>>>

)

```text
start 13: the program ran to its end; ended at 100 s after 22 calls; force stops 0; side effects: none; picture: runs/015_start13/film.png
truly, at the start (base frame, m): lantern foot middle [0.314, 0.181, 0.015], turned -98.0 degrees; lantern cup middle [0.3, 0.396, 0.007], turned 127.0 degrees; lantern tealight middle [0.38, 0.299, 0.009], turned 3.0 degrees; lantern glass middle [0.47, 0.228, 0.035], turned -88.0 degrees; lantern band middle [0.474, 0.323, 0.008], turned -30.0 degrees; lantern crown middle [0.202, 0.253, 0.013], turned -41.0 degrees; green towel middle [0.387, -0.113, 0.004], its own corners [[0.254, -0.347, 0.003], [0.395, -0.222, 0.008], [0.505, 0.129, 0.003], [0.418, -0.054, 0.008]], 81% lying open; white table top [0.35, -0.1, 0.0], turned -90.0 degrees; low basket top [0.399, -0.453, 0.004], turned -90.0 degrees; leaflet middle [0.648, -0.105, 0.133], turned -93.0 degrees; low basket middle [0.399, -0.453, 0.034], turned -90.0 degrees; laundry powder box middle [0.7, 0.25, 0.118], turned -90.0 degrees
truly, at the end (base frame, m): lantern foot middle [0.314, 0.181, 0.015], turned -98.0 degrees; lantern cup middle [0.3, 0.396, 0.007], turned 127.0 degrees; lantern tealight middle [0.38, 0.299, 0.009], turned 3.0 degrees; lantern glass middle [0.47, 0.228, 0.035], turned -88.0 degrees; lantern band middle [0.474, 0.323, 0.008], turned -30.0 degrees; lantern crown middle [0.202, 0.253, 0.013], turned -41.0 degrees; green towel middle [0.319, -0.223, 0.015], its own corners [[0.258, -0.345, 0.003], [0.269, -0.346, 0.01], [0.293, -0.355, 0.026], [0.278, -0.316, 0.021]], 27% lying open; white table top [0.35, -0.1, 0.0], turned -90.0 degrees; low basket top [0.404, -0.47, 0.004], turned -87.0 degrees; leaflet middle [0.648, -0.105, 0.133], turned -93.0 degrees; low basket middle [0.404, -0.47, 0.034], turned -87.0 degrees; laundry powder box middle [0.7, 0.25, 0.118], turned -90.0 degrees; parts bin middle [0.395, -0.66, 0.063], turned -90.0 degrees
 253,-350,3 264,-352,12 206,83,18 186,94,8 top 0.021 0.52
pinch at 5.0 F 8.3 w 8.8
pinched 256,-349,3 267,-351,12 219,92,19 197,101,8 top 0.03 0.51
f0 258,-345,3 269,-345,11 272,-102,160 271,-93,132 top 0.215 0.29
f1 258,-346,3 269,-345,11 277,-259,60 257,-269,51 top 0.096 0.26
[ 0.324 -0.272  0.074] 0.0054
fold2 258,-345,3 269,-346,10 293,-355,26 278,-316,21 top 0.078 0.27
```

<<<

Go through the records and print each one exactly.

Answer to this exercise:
)

```text
start 13: the program ran to its end; ended at 100 s after 22 calls; force stops 0; side effects: none; picture: runs/015_start13/film.png
truly, at the start (base frame, m): lantern foot middle [0.314, 0.181, 0.015], turned -98.0 degrees; lantern cup middle [0.3, 0.396, 0.007], turned 127.0 degrees; lantern tealight middle [0.38, 0.299, 0.009], turned 3.0 degrees; lantern glass middle [0.47, 0.228, 0.035], turned -88.0 degrees; lantern band middle [0.474, 0.323, 0.008], turned -30.0 degrees; lantern crown middle [0.202, 0.253, 0.013], turned -41.0 degrees; green towel middle [0.387, -0.113, 0.004], its own corners [[0.254, -0.347, 0.003], [0.395, -0.222, 0.008], [0.505, 0.129, 0.003], [0.418, -0.054, 0.008]], 81% lying open; white table top [0.35, -0.1, 0.0], turned -90.0 degrees; low basket top [0.399, -0.453, 0.004], turned -90.0 degrees; leaflet middle [0.648, -0.105, 0.133], turned -93.0 degrees; low basket middle [0.399, -0.453, 0.034], turned -90.0 degrees; laundry powder box middle [0.7, 0.25, 0.118], turned -90.0 degrees
truly, at the end (base frame, m): lantern foot middle [0.314, 0.181, 0.015], turned -98.0 degrees; lantern cup middle [0.3, 0.396, 0.007], turned 127.0 degrees; lantern tealight middle [0.38, 0.299, 0.009], turned 3.0 degrees; lantern glass middle [0.47, 0.228, 0.035], turned -88.0 degrees; lantern band middle [0.474, 0.323, 0.008], turned -30.0 degrees; lantern crown middle [0.202, 0.253, 0.013], turned -41.0 degrees; green towel middle [0.319, -0.223, 0.015], its own corners [[0.258, -0.345, 0.003], [0.269, -0.346, 0.01], [0.293, -0.355, 0.026], [0.278, -0.316, 0.021]], 27% lying open; white table top [0.35, -0.1, 0.0], turned -90.0 degrees; low basket top [0.404, -0.47, 0.004], turned -87.0 degrees; leaflet middle [0.648, -0.105, 0.133], turned -93.0 degrees; low basket middle [0.404, -0.47, 0.034], turned -87.0 degrees; laundry powder box middle [0.7, 0.25, 0.118], turned -90.0 degrees; parts bin middle [0.395, -0.66, 0.063], turned -90.0 degrees
 253,-350,3 264,-352,12 206,83,18 186,94,8 top 0.021 0.52
pinch at 5.0 F 8.3 w 8.8
pinched 256,-349,3 267,-351,12 219,92,19 197,101,8 top 0.03 0.51
f0 258,-345,3 269,-345,11 272,-102,160 271,-93,132 top 0.215 0.29
f1 258,-346,3 269,-345,11 277,-259,60 257,-269,51 top 0.096 0.26
[ 0.324 -0.272  0.074] 0.0054
fold2 258,-345,3 269,-346,10 293,-355,26 278,-316,21 top 0.078 0.27
```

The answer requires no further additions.